El hermano no se atrevió a mirarla a la cara cuando prosiguió su relato. El aldeano —que, dicho sea de paso, se llamaba Otterer— y su madre parecían igualmente sorprendidos por el nuevo giro de los acontecimientos y aún no habían decidido qué harían. Otterer no le había causado mala impresión. Habló poco, pero cuando la madre quiso quejarse de que ahora le habían endilgado a su hijo una esposa indeseada y una criatura ajena, él la hizo callar. Durante la conversación siguió comiendo con aire pensativo su plato de queso, y aún comía cuando el granjero se despidió.

Anna estuvo, como es natural, muy preocupada los días siguientes. Entre una y otra de sus faenas domésticas le enseñaba a caminar al niño. Cuando éste consiguió soltarse de la rueca y avanzó hacia ella tambaleándose y con los bracitos extendidos, la joven tuvo que reprimir un sollozo y lo abrazó con fuerza al atraparlo.
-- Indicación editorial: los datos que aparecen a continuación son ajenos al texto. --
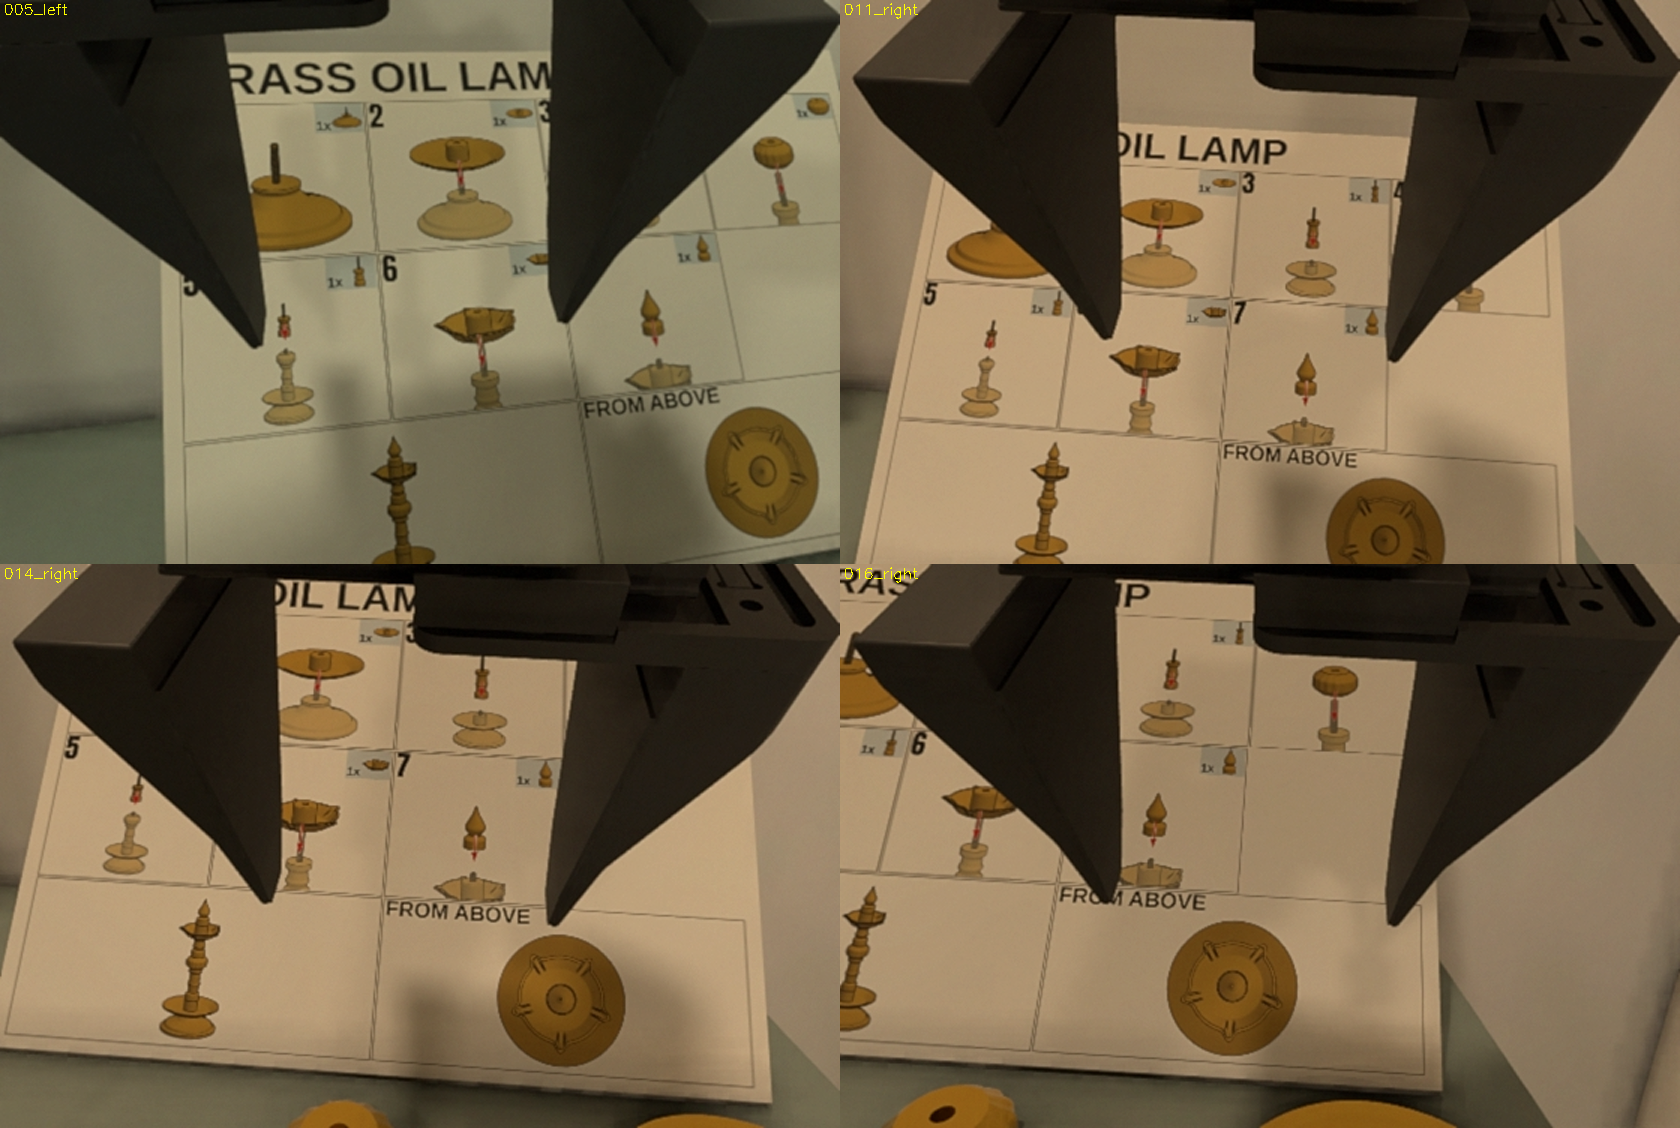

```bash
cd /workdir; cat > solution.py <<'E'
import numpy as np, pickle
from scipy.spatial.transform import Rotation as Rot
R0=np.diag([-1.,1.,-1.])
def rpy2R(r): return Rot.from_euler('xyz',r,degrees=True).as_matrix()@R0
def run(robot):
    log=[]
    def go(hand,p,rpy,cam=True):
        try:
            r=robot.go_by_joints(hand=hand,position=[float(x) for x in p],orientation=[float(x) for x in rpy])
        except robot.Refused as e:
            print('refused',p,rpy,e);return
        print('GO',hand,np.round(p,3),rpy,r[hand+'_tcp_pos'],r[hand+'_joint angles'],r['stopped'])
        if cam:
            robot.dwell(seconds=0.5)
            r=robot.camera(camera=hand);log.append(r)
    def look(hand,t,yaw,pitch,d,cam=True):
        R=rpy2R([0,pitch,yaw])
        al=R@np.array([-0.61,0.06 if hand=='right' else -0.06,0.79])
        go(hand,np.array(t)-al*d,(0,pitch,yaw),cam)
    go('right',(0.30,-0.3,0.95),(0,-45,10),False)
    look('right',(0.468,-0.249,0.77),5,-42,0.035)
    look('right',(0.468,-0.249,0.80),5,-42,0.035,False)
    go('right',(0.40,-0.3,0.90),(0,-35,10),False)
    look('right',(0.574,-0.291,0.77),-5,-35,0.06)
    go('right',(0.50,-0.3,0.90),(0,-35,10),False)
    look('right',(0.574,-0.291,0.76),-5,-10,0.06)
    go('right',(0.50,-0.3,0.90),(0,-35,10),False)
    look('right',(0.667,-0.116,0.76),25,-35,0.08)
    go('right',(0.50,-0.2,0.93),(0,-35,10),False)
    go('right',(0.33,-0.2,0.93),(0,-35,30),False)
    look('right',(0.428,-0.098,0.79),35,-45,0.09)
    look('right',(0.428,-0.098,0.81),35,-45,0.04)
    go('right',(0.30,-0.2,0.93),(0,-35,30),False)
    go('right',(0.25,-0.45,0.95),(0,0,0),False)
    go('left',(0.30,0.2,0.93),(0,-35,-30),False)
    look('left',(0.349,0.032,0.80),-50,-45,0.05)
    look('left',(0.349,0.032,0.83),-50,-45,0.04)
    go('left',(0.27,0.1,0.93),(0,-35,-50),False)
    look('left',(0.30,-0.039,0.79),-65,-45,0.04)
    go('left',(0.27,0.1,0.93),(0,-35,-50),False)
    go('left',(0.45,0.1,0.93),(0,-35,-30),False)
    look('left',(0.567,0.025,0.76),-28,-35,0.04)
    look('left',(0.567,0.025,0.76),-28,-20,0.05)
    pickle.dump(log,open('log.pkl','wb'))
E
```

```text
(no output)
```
En cierta ocasión preguntó a su hermano: «¿Qué tipo de hombre es el tal Otterer?» Solamente lo había visto en su lecho de moribundo y, además, de noche, a la luz de una débil vela. Y se enteró entonces de que su marido era un cincuentón desgastado por el trabajo, «algo normal en un aldeano».

Poco después lo vio. Adoptando aires muy misteriosos, un buhonero le había dicho que «cierto conocido suyo» quería reunirse con ella tal día, a tal hora y en la aldea tal, allí donde arranca el sendero que lleva a Landsberg. Y así se encontraron los esposos a mitad de camino entre sus aldeas —como los generales de la antigüedad entre sus respectivas líneas de batalla—, en medio del campo, que ya estaba cubierto de nieve.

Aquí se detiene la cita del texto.